Then & Now

Post Office, 1969 – Then & Now

Warwick Road Post Office, 1969
Warwick Road Post Office, 1969

This then & now pair shows the old Post Office building on the corner of Barrow Road and Warwick Road in 1969, shortly before its demolition, taken by John Drew for his book Kenilworth – A Manor of The King (Pleasaunce Press, 1971).

According to Victorian Kenilworth and Its People (Rookfield Publications, 2006) by Robin Leach, the original Kenilworth Post Office depot was in the Coventry Cross in New Street, but it subsequently moved to premises across the road at Number 3, New Street by 1861.

In 1885 it moved to share a premises with the Leamington Priors Bank in the High Street, on the site of the old house known as The Priory. KHAS Newsletter 29 from 1968 tells us of a talk Joyce Powell gave to members KHAS on the site: “On April 27th 1885, the Leamington Priors Bank bought the whole property for £1300. They pulled down No 11 and demolished the entire High Street frontage of No 13, but left the 1770 South block with its staircase intact. The back wall of the present Bank seems to be the old South wall of the earlier house. The rebuilding produced two imposing twin offices, one intended for the Bank, and the other to re-house the Post Office. The Postmaster, Mr T S Morris, moved into a rebuilt No 11 as Postmaster and Bank Manager, and The Priory was then let to Major Boileau as a private residence”.

By 1901 there are references to a sub-Post Office in Warwick Road, subordinate to the main Post Office on the High Street. Harry Sunley records in A Kenilworth Chronology (Odiborne Press, 1989) that crowds flocked to the Warwick Road sub-Post Office to receive confirmation of Queen Victoria’s death in January of that year. In 1912 he records that the main post office then moved from High Street to the present Barrow Road corner site.

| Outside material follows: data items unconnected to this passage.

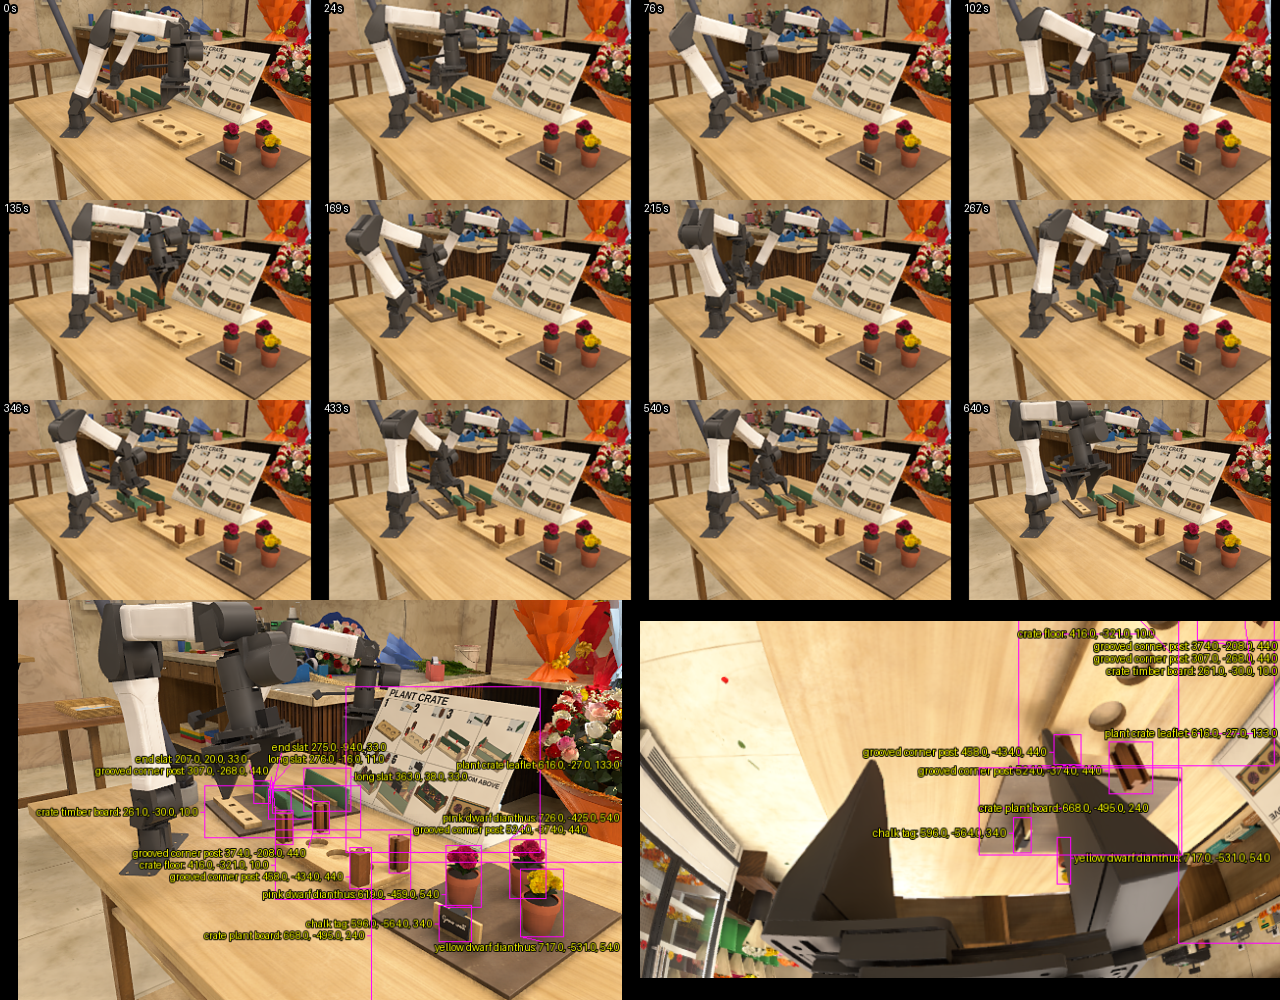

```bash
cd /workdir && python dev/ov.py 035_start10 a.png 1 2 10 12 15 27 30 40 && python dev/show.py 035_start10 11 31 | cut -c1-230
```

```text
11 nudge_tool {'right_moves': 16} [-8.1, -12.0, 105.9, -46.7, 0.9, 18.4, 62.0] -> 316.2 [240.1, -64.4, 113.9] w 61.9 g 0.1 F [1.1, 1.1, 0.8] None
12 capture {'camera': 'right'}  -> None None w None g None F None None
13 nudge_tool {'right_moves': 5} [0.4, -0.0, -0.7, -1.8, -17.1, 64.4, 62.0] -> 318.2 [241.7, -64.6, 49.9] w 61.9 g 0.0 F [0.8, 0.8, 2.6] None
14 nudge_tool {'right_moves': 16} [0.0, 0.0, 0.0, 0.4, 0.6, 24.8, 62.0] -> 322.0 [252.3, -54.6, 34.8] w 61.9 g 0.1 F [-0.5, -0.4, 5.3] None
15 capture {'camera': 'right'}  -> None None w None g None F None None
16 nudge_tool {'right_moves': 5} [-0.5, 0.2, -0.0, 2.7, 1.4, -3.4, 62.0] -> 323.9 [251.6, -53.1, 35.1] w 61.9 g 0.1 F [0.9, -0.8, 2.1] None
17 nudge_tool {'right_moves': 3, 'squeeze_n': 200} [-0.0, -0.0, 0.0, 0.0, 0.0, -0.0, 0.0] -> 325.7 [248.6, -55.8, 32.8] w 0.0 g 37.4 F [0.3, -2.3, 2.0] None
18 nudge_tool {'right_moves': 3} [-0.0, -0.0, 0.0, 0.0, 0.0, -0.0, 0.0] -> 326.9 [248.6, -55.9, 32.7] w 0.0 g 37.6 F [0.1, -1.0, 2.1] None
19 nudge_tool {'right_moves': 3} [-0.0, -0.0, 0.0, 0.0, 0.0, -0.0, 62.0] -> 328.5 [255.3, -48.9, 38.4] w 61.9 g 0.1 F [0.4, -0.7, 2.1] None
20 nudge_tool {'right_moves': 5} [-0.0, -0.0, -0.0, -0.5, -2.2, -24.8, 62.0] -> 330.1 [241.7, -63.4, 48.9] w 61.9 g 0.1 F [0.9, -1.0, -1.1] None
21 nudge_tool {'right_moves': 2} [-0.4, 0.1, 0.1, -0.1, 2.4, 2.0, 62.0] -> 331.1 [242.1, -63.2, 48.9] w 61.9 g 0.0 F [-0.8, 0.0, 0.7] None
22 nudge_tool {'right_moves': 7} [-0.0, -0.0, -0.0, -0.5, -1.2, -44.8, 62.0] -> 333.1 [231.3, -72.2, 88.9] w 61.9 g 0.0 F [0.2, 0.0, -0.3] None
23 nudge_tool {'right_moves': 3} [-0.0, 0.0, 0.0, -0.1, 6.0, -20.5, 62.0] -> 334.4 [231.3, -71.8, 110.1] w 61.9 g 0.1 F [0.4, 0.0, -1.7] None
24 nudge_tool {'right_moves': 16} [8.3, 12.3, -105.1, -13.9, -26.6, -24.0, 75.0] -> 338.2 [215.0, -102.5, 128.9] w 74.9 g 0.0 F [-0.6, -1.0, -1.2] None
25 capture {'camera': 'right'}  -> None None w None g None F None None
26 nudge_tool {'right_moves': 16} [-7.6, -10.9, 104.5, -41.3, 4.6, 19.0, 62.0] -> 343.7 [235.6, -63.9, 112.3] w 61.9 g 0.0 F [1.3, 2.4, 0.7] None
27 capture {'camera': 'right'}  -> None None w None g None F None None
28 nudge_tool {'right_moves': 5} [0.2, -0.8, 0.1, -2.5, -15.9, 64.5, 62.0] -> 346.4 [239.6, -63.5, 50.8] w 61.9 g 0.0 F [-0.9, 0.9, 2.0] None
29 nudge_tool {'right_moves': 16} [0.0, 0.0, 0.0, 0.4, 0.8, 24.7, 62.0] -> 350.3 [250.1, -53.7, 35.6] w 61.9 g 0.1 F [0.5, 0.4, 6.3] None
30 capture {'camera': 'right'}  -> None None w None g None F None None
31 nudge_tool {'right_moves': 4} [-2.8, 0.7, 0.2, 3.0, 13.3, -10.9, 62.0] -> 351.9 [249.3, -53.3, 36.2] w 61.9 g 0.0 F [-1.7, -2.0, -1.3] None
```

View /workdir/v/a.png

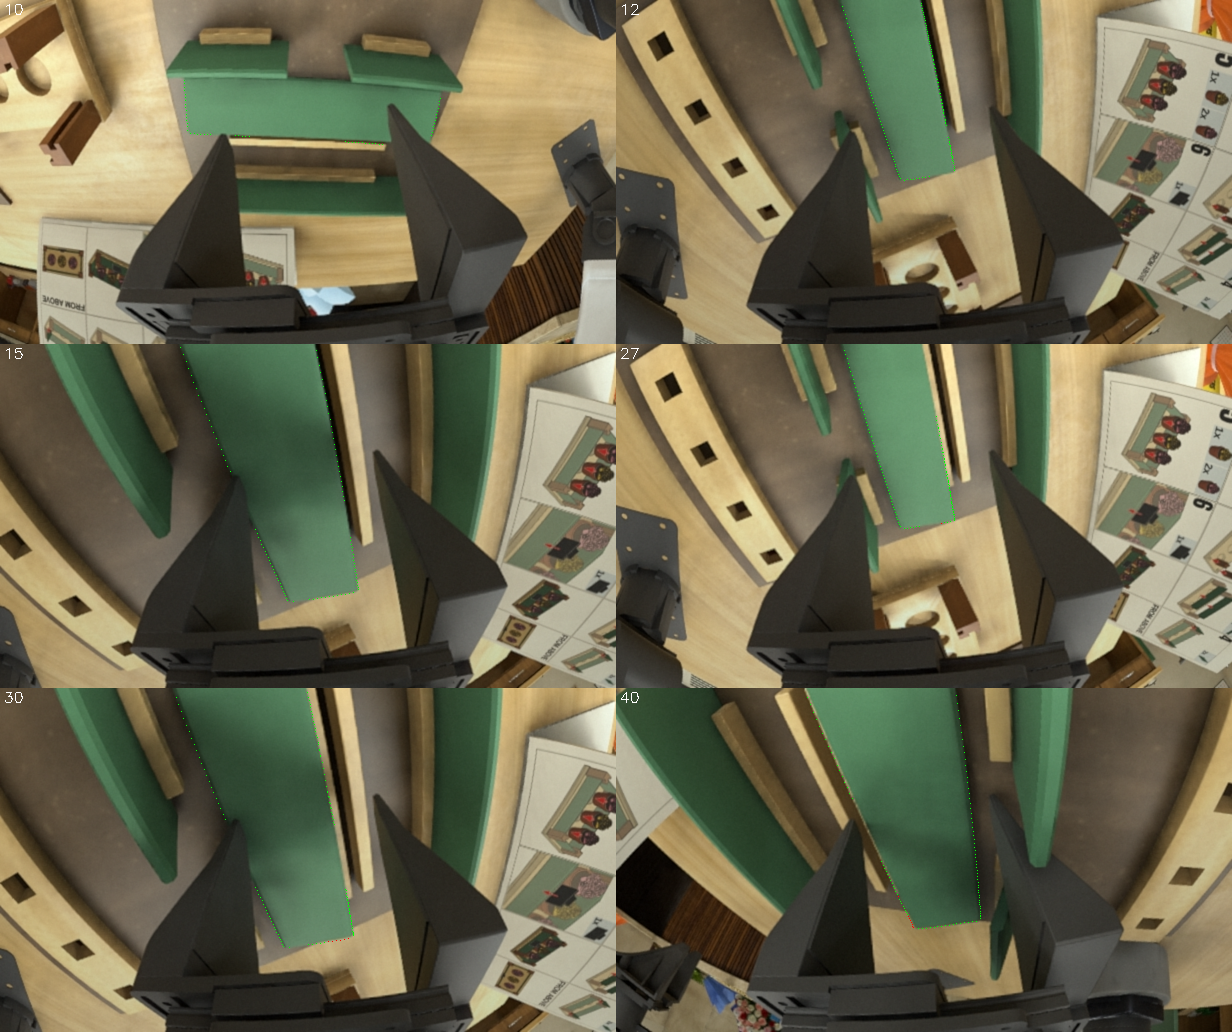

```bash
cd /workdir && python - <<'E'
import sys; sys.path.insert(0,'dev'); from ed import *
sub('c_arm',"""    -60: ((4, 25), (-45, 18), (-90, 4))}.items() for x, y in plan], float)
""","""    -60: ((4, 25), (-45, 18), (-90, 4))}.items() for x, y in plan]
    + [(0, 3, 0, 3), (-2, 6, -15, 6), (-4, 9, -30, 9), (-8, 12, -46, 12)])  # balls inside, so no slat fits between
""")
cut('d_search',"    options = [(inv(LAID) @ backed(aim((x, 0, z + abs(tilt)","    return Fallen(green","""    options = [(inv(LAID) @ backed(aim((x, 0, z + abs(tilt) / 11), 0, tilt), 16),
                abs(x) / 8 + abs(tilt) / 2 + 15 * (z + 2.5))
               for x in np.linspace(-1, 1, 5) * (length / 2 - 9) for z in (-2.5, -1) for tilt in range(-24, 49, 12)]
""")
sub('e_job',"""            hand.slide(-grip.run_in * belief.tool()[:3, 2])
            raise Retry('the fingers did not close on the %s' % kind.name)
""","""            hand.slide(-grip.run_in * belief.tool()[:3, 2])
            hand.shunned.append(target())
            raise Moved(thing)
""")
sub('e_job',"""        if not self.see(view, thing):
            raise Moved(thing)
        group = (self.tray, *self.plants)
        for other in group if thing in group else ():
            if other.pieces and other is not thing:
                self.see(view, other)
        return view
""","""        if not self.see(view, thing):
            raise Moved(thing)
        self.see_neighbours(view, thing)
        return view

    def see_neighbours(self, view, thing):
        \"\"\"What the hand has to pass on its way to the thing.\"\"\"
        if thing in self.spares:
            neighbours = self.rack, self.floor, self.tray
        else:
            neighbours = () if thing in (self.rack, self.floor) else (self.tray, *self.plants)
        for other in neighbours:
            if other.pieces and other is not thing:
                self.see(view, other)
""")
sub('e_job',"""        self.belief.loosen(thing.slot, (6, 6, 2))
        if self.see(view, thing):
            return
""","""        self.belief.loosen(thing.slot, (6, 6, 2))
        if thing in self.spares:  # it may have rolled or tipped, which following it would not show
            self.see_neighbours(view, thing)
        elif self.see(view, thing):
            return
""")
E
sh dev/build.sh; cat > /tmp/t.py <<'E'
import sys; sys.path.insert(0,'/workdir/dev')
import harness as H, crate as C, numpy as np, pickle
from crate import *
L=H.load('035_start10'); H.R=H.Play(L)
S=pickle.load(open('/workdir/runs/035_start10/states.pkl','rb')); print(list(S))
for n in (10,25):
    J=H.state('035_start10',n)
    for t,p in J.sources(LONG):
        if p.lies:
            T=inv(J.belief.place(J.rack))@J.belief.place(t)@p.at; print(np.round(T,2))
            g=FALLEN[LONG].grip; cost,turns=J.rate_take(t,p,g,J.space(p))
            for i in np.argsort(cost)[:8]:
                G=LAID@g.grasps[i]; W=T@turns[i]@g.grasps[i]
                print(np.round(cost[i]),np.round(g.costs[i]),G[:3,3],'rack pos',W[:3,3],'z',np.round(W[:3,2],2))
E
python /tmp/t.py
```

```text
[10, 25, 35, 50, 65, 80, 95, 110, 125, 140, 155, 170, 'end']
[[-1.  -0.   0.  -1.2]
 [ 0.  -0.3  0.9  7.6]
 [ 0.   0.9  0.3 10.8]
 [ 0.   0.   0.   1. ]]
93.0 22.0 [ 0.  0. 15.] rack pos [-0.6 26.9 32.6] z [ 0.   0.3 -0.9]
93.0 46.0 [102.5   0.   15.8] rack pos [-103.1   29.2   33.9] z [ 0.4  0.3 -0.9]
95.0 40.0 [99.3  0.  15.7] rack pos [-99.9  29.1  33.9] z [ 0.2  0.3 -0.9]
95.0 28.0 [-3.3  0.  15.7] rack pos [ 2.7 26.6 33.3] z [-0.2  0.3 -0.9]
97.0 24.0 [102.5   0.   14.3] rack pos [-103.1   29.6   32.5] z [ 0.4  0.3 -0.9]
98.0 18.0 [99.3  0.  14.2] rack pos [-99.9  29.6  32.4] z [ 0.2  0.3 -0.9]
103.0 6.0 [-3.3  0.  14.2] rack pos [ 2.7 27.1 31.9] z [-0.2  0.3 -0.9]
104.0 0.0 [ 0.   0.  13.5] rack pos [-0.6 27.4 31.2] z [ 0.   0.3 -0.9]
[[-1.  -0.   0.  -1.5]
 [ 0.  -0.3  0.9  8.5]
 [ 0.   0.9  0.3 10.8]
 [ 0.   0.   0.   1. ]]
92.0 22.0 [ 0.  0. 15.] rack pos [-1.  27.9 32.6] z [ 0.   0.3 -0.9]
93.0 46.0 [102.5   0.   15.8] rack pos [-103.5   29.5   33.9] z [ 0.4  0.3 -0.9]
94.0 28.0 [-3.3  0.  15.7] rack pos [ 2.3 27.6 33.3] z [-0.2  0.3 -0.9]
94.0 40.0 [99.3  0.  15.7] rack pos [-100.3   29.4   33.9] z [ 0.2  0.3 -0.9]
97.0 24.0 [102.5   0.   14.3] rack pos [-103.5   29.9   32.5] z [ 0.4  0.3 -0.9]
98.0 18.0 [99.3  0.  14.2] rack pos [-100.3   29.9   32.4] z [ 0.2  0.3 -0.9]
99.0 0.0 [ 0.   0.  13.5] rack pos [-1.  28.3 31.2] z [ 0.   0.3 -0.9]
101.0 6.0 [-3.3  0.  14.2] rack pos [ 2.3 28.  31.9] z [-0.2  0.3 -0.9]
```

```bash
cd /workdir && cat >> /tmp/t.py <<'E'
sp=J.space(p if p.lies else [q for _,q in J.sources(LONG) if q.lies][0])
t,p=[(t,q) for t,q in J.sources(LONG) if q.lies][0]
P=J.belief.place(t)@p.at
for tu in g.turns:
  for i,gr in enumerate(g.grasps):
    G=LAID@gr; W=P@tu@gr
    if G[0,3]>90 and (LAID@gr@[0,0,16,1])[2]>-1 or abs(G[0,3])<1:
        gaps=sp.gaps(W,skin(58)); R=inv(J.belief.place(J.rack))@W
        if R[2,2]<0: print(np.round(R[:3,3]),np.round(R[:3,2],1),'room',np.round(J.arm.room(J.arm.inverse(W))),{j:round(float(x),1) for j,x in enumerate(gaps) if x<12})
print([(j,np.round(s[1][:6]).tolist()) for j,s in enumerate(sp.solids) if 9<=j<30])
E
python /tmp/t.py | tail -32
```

Robin Leach has kindly dug out some additional information on the opening of the Post Office site on the corner of Barrow Road: “It was originally built as a single storey building and opened just weeks before the Great War broke out. It opened on 31st July 1914, and was designed by Harry Quick (of Belmont); the location was chosen as it was closer to the station and with a level route to it ‘saving labour’. A new sub-office opened at the former ironmongers in New Street. The upper floor was added in early 1928 ‘on the front portion of the building only’ to accommodate a new telephone exchange as Kenilworth then had 200 subscribers!”

In 1954 the Post Office opened a new telephone exchange next door on Barrow Road, reusing the and extending the buildings of the former Youth Centre.

The old Barrow Road corner Post Office building was demolished in November 1969 and rebuilt in a modernist style. Robin adds that the new Post Office “…opened in January 1971, despite there being a postal strike on! The old sorting office behind the main building did not come down until afterwards”.